When my first boss in ASCS sent me to NC for a month to get a taste what state and county offices did, and farmer fieldmen (as district directors were called then), I spent a week in Halifax county IIRC. The CED was sharp. It was fall so operations were slower. One day he took me out into the field, perhaps doing a spot check, don't remember. But we stopped at a sawmill. It had a machine, a lathe perhaps, for shaving a thin layer of wood from a rotating log. Fascinating, as I'd never seen it before. I think the wood shavings were cut into strips which were then woven into wooden baskets.
We weren't there to look at the operation, but to get one of the workers to sign up for cost-sharing under the then Agricultural Conservation Program. What was the practice? A cover crop. (Cover crops were, I think, particularly popular in the South, where there had been a lot of erosion of worn-out cotton land.)
ACP was established in the New Deal, but by 1969 it was under attack. Republicans, led by Secretary of Agriculture Butz, argued that some, or perhaps all of the practices, increased the productivity of farms, and, therefore the farmers could and should find the practices worthwhile enough to finance and install on their own, without the carrot of a government cost-share. They also argued that items such as liming were the result of lobbying by the industry.

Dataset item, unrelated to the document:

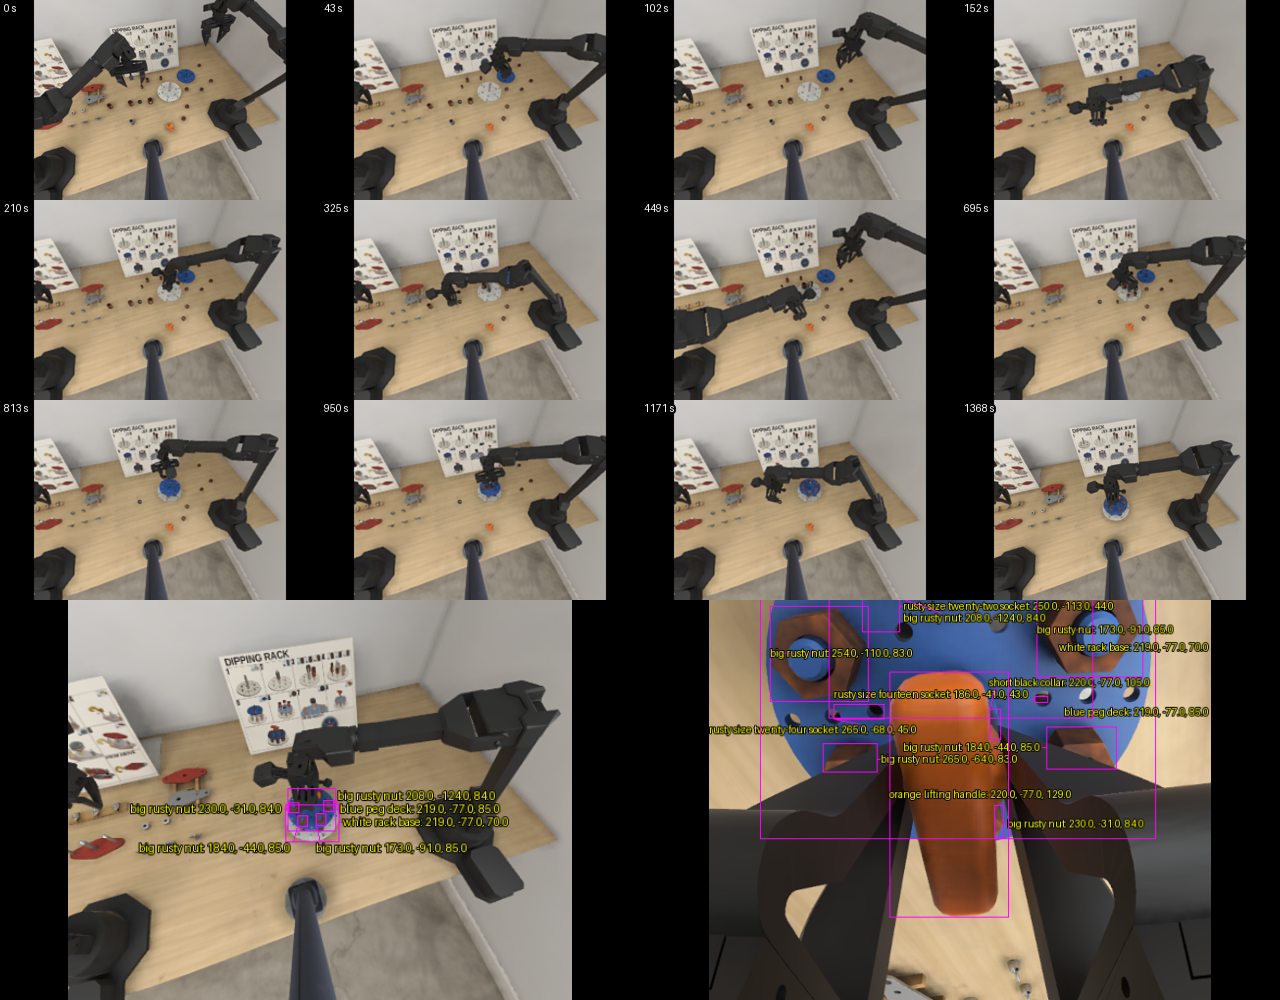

There was a lot of back and forth over the fate of ACP between the Nixon administration and Congress, where the House was controlled by Democrats throughout. In the end the program was cut back, both by reducing appropriations and by inflation, and the cover crop practice and liming were eliminated.
IMO the Butz expectation that rational self-interest would be sufficient to perpetuate widespread cover crops was disproved by the results.